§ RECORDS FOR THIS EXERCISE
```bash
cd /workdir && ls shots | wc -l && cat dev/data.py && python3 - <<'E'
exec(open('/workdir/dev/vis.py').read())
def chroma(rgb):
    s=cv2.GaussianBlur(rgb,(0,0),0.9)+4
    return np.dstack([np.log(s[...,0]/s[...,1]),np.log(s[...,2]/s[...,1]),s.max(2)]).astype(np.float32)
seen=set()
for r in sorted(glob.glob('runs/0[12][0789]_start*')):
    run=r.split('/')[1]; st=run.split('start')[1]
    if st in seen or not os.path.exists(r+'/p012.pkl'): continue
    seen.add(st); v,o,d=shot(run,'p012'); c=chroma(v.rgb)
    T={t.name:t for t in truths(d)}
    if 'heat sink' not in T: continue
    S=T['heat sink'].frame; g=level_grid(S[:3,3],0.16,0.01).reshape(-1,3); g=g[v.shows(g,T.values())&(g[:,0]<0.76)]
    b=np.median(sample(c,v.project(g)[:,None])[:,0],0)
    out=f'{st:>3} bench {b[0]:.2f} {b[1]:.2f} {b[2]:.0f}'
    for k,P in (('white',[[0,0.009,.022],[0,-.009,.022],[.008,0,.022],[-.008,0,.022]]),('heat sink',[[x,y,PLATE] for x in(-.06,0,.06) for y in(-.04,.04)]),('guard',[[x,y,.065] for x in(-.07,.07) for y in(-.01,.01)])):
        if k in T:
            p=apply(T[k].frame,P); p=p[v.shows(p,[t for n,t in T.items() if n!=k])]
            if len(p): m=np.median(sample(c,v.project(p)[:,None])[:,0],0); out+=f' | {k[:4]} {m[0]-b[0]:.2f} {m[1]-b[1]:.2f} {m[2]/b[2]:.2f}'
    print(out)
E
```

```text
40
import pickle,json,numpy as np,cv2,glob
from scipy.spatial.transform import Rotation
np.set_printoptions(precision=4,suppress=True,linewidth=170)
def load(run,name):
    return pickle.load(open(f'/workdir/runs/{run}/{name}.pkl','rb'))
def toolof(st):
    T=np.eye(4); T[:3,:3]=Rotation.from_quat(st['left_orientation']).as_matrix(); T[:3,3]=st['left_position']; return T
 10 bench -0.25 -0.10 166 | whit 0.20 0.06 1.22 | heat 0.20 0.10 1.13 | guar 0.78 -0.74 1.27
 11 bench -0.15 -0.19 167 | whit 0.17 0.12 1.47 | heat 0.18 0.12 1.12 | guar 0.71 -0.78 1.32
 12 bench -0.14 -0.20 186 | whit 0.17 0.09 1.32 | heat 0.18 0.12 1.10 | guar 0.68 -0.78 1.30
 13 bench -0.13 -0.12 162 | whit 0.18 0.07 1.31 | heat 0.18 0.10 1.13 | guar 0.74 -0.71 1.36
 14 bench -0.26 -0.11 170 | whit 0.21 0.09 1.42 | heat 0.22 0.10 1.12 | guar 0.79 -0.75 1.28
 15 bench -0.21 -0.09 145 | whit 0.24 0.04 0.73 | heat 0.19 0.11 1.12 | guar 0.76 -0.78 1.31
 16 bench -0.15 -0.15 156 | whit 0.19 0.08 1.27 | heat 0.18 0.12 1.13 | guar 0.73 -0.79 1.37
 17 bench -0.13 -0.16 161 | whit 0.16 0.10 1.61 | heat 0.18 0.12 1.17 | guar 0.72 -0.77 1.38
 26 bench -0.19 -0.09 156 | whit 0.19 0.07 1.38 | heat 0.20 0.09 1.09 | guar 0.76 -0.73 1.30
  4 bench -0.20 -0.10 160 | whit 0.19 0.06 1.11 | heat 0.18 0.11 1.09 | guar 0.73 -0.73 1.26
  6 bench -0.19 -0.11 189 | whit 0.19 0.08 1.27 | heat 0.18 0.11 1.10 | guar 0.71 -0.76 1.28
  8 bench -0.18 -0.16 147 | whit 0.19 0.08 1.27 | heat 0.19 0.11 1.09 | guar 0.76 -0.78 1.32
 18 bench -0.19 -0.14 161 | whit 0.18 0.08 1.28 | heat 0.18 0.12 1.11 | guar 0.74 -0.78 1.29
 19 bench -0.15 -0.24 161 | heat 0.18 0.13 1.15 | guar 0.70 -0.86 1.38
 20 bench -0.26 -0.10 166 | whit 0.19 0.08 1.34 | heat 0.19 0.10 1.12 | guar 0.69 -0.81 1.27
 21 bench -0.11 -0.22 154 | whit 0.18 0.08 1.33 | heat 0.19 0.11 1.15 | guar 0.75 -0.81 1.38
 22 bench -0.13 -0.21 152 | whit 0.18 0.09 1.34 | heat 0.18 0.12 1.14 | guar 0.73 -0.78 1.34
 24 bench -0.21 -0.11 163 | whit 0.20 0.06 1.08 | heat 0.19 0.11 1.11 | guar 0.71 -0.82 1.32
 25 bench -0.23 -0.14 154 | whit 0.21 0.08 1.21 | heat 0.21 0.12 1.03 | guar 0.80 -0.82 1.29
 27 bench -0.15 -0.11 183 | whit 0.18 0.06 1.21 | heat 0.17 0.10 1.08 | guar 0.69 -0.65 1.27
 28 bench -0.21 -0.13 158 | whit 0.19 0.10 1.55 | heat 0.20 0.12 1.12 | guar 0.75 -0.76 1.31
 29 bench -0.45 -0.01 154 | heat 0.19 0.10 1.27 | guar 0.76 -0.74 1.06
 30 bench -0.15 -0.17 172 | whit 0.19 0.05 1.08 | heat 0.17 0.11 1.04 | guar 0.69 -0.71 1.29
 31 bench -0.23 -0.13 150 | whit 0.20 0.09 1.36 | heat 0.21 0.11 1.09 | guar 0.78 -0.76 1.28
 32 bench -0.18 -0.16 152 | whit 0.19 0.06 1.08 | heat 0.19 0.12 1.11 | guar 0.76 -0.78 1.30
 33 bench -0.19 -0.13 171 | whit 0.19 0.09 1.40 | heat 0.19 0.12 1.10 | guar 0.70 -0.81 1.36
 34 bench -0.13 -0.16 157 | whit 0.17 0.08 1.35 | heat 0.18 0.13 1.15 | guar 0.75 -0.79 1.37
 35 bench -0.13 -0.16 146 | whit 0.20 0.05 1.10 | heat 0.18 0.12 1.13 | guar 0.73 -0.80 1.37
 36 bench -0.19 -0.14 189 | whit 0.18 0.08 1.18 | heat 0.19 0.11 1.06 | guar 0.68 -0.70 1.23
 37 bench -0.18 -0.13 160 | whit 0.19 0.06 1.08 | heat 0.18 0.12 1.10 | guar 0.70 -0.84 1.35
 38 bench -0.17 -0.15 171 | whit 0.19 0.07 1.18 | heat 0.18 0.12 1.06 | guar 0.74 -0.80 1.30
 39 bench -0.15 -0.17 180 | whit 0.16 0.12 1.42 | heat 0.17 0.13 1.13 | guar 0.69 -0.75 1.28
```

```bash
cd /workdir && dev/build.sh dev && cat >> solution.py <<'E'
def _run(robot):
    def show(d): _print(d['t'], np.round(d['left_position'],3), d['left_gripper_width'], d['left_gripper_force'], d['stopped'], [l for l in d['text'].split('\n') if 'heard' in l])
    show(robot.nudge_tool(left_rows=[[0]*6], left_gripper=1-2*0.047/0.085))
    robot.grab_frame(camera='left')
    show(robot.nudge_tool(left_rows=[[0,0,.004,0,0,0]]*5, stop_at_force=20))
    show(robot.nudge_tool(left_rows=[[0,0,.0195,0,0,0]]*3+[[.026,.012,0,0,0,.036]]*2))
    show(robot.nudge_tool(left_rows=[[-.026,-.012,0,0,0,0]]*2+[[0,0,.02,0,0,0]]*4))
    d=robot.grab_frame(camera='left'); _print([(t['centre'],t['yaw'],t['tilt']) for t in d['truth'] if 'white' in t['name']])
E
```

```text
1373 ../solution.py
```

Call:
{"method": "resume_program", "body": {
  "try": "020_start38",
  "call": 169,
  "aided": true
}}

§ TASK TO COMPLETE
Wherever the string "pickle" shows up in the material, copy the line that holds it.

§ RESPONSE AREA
import pickle,json,numpy as np,cv2,glob
    return pickle.load(open(f'/workdir/runs/{run}/{name}.pkl','rb'))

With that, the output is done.